Last month, Stan and other firefighters, police officers and construction workers who answered the call that day—who ran into the fire and into the dust clouds—posed a question to our elected leaders:  What kind of country are we? 

For seven years they had pressed for a law that would do one simple thing—take care of the heroes who got sick because of their selfless acts, who suffered because they said yes, without hesitation, when America needed them. But for seven years, our leaders would not say yes in return.

Congratulations, Stan, for finally succeeding. 

The question of how our political system treated our 9-11 heroes like Stan resonates still in this new year:  What kind of country are we?  A country of isolated individuals fending for themselves or a country with shared values and a shared vision?  A country with scant resources, fading glory and no choices? Or a blessed nation with the potential to do right by its people and be a leader in the world?   

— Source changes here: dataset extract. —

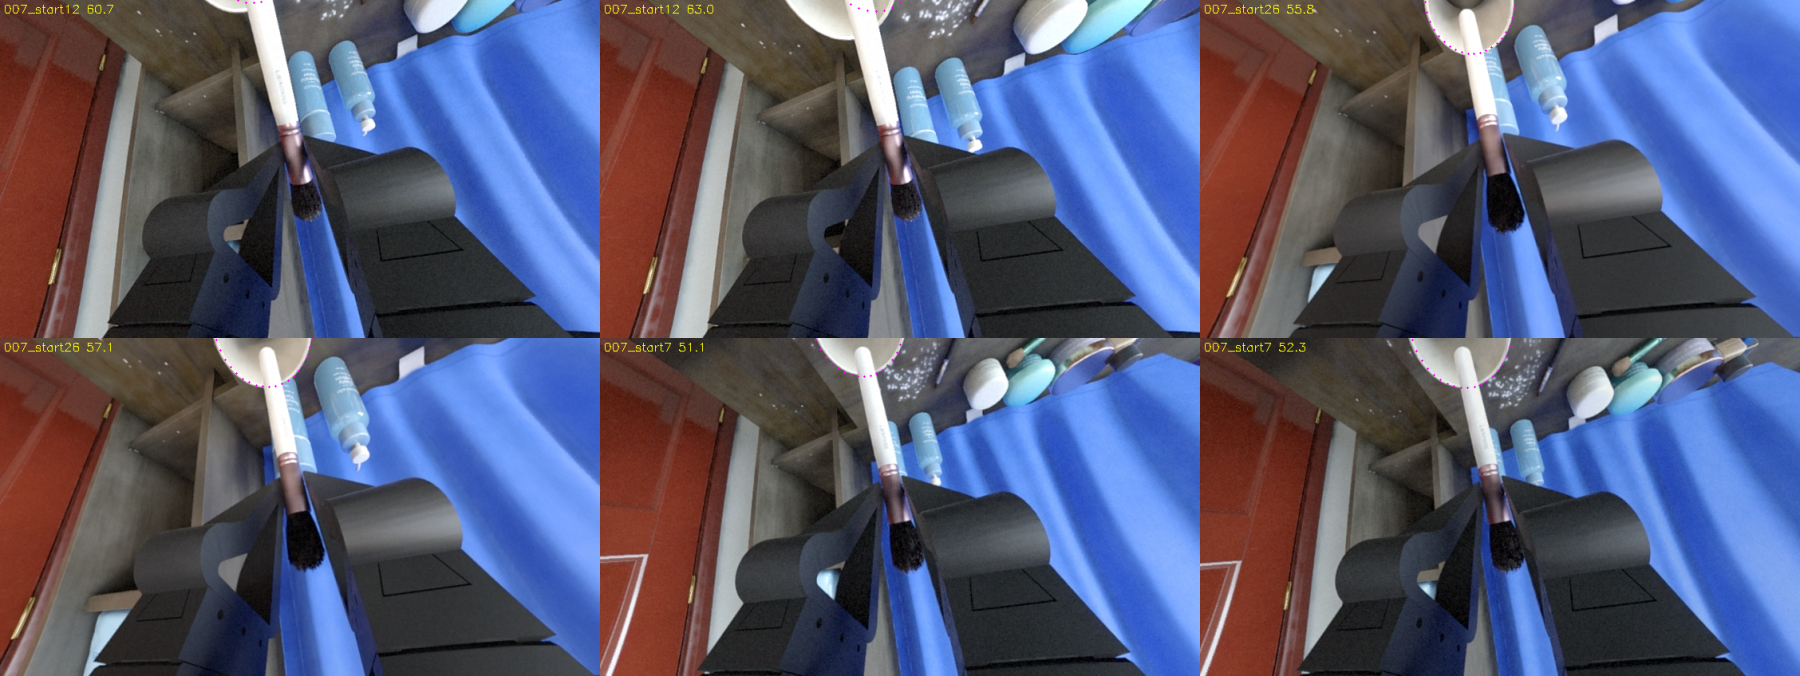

The conventional wisdom in Washington and in statehouses around the nation is that we cannot afford to be the country we want to be. That could not be more wrong.

We can and should be building up the American middle class – not tearing it down. We should be honoring the heroes of 9-11, not turning them into scapegoats for a partisan political messaging operation.  We should act like the wealthy, compassionate, imaginative country we are – not try to turn ourselves into a third-rate, impoverished "has-been."  The labor movement hasn't given up on America – and we don't expect our leaders to either.

Last Friday in Cincinnati, Ella Hopkins and a group of her co-workers went out on a frigid night to stand in front of City Hall.  Ella is a child care worker and I'm so glad that she is here today.  She takes care of young children when their parents are at work.  She nurtures our youth so they have the support they need and are in a safe environment to learn and grow.  And for doing that job, the important job of caring for our children, the state of Ohio pays her, after taxes, about $450 a week.  She stood in the cold last Friday to ask her new governor, John Kasich, to respect her freedom to have a union to improve her life and those of her co-workers. Here's what Kasich said:  State workers like her are "toast." 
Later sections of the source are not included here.